Le 26 mars, lors d’une interpellation à Aulnay-sous-Bois, le policier Emmanuel N. a tué un automobiliste, Jean-Paul Benjamin. En recherchant une balle manquant à son chargeur, les enquêteurs ont découvert que le vestiaire du policier avait été vidé, en secret, par ses collègues. Sa conjointe, elle-même technicienne à la police scientifique, s’est également chargée de récupérer ses affaires.
(...) Bien que la camionnette, à ce moment-là, ne présente aucun danger, le policier, positionné sur le côté et à plus de deux mètres, tire sur le conducteur, le blessant mortellement, d’une balle qui l’atteint dans le dos et touche l’aorte (l’artère principale qui vient du cœur) et le foie.
Après avoir prétexté un tir accidentel, cet agent de la BAC a déclaré avoir fait usage de son arme pour défendre sa vie et celle des passants. Mais selon la première exploitation de la vidéosurveillance, les enquêteurs sont catégoriques : « Aucun danger n’est visible au moment précis » du tir.
Lorsque l’IGPN inspecte le chargeur du brigadier Emmanuel N., elle découvre qu’il manque une deuxième munition. Sur la camionnette, la balistique relève l’impact d’une balle, derrière la portière du conducteur et dont l’ogive a été retrouvée dans le corps de la victime. À ce stade, impossible de savoir comment la vitre du conducteur a été brisée. (...)
Aurait-il récupéré la douille d’une deuxième balle ? Interrogé sur ce geste, il dit n’en avoir « aucun souvenir ». (...)
« Ce sont des baqueux, commente auprès de Mediapart un policier qui a lui aussi fait partie d’une BAC. C’est interdit mais il se peut que, dans le vestiaire, il y ait des produits stupéfiants saisis lors d’interpellation ou un poing américain.
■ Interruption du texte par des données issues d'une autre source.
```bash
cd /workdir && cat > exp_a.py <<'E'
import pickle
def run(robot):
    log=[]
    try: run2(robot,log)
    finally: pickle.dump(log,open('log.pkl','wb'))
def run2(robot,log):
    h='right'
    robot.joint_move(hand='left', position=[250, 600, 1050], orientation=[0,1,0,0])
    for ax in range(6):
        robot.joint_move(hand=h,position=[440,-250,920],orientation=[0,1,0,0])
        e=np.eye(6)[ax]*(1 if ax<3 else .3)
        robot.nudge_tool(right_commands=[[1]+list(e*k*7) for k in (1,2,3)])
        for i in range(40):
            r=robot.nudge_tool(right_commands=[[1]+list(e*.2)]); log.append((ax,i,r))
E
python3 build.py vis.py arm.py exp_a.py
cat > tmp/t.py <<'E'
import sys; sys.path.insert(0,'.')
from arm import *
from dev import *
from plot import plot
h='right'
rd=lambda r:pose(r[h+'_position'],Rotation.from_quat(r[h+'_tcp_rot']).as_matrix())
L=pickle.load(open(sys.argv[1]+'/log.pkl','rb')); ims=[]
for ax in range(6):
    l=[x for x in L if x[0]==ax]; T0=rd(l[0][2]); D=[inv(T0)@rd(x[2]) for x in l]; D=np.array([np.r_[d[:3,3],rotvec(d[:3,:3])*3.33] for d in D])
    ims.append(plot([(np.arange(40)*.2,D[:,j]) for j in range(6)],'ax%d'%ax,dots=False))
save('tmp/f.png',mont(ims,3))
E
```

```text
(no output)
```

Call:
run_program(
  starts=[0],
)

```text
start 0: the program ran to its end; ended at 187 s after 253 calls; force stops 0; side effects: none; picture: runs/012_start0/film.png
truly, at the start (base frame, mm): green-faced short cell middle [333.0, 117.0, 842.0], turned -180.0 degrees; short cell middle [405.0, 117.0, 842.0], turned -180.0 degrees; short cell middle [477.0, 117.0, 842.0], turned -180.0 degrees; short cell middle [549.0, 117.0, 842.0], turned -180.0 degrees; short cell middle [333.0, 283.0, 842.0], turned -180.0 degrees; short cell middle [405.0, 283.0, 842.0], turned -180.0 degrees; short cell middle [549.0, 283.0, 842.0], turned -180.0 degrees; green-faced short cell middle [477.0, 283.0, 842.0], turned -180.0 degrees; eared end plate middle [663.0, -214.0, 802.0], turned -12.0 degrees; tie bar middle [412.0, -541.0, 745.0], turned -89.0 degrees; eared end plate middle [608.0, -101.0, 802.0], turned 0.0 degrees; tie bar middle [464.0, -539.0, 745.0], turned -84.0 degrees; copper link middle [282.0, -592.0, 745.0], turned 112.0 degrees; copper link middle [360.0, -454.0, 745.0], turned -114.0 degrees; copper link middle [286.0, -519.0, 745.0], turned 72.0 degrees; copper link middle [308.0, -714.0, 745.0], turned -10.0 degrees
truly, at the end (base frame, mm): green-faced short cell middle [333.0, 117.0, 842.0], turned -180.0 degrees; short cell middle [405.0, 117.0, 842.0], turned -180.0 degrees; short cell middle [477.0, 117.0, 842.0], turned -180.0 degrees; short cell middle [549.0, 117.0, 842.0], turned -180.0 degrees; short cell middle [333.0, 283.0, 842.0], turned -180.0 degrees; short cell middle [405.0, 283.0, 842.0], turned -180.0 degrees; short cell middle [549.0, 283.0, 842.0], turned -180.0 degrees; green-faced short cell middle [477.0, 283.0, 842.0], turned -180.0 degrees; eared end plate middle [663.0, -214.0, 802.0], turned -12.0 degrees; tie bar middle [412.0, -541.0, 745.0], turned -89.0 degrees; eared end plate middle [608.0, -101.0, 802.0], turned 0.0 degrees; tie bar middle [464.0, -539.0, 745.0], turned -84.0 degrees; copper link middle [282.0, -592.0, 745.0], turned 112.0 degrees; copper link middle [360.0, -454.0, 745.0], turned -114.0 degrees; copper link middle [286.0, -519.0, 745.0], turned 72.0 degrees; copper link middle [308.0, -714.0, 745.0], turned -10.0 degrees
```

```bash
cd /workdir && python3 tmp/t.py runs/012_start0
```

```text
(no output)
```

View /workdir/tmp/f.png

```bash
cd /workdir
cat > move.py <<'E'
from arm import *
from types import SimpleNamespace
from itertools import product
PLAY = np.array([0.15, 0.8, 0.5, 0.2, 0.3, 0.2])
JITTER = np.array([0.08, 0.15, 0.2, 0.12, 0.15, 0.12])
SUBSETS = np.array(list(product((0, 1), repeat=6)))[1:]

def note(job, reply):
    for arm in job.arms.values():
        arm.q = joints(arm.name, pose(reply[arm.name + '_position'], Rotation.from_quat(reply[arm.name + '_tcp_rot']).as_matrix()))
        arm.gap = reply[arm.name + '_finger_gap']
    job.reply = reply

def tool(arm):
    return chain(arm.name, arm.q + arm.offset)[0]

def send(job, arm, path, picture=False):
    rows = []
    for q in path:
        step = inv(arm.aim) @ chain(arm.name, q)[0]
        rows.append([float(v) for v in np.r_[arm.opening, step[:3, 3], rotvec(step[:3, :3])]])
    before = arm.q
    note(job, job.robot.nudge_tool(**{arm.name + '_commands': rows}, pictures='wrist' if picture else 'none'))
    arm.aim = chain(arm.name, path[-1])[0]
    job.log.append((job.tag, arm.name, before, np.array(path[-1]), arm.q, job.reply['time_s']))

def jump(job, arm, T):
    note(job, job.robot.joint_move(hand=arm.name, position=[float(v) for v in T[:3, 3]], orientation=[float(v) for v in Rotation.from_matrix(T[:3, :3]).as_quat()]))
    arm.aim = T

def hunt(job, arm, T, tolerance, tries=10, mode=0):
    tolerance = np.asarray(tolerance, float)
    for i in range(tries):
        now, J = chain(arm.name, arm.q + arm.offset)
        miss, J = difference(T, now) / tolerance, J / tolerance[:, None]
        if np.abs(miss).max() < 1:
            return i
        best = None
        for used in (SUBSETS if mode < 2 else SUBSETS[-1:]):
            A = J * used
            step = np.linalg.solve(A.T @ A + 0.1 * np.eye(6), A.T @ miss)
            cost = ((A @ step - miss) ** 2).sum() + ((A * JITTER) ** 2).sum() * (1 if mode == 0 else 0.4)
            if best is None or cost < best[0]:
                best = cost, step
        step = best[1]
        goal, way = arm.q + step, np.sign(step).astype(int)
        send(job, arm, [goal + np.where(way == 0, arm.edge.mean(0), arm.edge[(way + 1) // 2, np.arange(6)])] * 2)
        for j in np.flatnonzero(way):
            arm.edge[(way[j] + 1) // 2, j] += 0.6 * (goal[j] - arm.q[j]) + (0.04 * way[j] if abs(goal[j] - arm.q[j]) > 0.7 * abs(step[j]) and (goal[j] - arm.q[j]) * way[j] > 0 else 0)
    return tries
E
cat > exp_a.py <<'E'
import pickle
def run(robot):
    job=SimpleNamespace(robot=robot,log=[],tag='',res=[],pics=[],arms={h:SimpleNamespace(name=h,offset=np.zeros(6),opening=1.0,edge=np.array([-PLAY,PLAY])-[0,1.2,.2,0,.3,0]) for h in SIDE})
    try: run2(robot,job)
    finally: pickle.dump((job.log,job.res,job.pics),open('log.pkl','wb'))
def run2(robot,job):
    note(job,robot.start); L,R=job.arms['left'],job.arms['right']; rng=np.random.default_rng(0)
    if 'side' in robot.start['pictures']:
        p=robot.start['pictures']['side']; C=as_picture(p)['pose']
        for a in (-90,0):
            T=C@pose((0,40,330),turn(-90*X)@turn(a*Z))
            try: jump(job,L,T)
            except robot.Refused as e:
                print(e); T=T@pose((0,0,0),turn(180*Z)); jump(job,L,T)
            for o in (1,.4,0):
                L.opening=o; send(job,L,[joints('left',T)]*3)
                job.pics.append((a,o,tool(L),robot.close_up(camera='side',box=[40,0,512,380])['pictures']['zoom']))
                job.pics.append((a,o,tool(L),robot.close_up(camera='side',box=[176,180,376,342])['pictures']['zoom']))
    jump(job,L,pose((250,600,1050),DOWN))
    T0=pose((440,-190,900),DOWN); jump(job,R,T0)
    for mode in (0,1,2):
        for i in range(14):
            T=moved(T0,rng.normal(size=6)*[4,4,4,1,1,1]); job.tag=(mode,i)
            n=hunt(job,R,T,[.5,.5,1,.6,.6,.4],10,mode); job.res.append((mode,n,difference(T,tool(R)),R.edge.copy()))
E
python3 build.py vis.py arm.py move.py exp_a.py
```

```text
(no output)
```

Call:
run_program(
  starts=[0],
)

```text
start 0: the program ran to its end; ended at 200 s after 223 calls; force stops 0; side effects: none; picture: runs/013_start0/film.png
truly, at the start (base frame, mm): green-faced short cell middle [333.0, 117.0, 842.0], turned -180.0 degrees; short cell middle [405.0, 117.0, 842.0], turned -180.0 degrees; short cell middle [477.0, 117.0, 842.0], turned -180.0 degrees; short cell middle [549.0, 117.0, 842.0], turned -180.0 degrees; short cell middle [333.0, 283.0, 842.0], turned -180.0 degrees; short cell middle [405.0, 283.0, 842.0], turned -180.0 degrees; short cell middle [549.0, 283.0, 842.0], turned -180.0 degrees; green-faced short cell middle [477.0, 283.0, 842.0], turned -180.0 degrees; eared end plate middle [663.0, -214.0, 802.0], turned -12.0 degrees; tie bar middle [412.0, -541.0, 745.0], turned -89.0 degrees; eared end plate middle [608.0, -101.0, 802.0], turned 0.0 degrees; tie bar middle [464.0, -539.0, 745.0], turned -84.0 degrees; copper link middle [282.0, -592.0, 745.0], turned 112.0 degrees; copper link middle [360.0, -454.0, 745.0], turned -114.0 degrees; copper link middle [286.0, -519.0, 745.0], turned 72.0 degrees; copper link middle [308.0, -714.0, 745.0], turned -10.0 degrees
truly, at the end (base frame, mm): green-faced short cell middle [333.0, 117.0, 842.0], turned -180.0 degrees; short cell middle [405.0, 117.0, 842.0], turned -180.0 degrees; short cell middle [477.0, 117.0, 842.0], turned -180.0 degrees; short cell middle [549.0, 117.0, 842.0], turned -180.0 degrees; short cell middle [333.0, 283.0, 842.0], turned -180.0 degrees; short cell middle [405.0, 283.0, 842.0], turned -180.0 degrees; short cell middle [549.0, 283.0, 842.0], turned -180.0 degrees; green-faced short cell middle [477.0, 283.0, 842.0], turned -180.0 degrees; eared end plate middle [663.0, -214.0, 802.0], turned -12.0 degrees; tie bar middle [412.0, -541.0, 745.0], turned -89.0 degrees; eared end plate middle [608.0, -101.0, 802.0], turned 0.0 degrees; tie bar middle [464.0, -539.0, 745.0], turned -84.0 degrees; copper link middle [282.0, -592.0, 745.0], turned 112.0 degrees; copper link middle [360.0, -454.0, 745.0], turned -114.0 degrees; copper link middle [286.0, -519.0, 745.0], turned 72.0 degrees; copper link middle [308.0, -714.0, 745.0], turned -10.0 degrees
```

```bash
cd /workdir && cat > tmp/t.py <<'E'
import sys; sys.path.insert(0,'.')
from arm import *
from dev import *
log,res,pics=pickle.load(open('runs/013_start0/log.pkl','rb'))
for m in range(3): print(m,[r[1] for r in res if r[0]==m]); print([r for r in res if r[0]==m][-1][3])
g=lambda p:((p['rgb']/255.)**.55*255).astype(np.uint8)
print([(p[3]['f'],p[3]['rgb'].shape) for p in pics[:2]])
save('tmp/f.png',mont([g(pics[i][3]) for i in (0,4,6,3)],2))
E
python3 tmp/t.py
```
Il peut y avoir aussi des effets personnels sur sa vie privée que le policier ne veut pas voir saisis par la justice. Ce n’est pas normal de nettoyer ainsi son casier mais ça se fait. »
Au fil des auditions, on découvre ainsi que non seulement les affaires du policier n’ont pas été saisies par les enquêteurs, mais qu’en l’absence de mesure judiciaire prise lors de son hospitalisation, il a pu rencontrer ses collègues, y compris son coéquipier, présent lors de l’interpellation. Autant d’occasions potentielles pour s’accorder sur une version des faits.
Finalement, seule son arme a été placée sous scellés mais là encore dans des conditions très particulières. (...)
Un mineur témoin des faits dit avoir entendu deux coups de feu avant de se rétracter. (...) Le changement de ses déclarations ainsi que la concomitance de son placement en foyer ont interpellé les juges d’instruction, qui l’ont de nouveau entendu. Il déclare que le policier a tiré sur le conducteur et que « la vitre était fermée et elle a cassé quand il a tiré dedans ». « Je suis sûr que la vitre s’est cassée au moment du tir. » Ce qui corroborerait la thèse d’un deuxième tir, l’impact du premier ayant été retrouvé derrière la portière du conducteur, selon l’expertise balistique. Pour autant, il dit de nouveau qu’il n’y aurait eu qu’un tir. « Ce qui m’a fait changer d’avis : ma mère m’a dit qu’elle a entendu un seul coup de feu », explique-t-il, avant de demander si « c’est pour ça qu[’il est] en foyer ». (...)
« Mon souvenir, c’est que [le policier] a tiré qu’une seule fois », répète-t-il, tout en se préoccupant des déclarations du mis en cause : « Qu’est-ce qu’il dit, lui, le policier ? » (...)
Un autre témoin, habitant de Sevran, Wilfried T., aurait également entendu deux tirs. Au volant de sa voiture, à quelques mètres de la camionnette, il a vu le policier courir et faire usage de son arme. Il aurait alors perçu deux détonations. Son témoignage a été versé à l’enquête par les avocats de la famille de Jean-Paul Benjamin.
Contacté par Mediapart, l’avocat de la compagne du défunt, Me Arié Alimi, annonce qu’une plainte va être déposée pour « subornation de témoin », « obstruction à la manifestation de la vérité » et « faux et usage de faux en écriture publique ».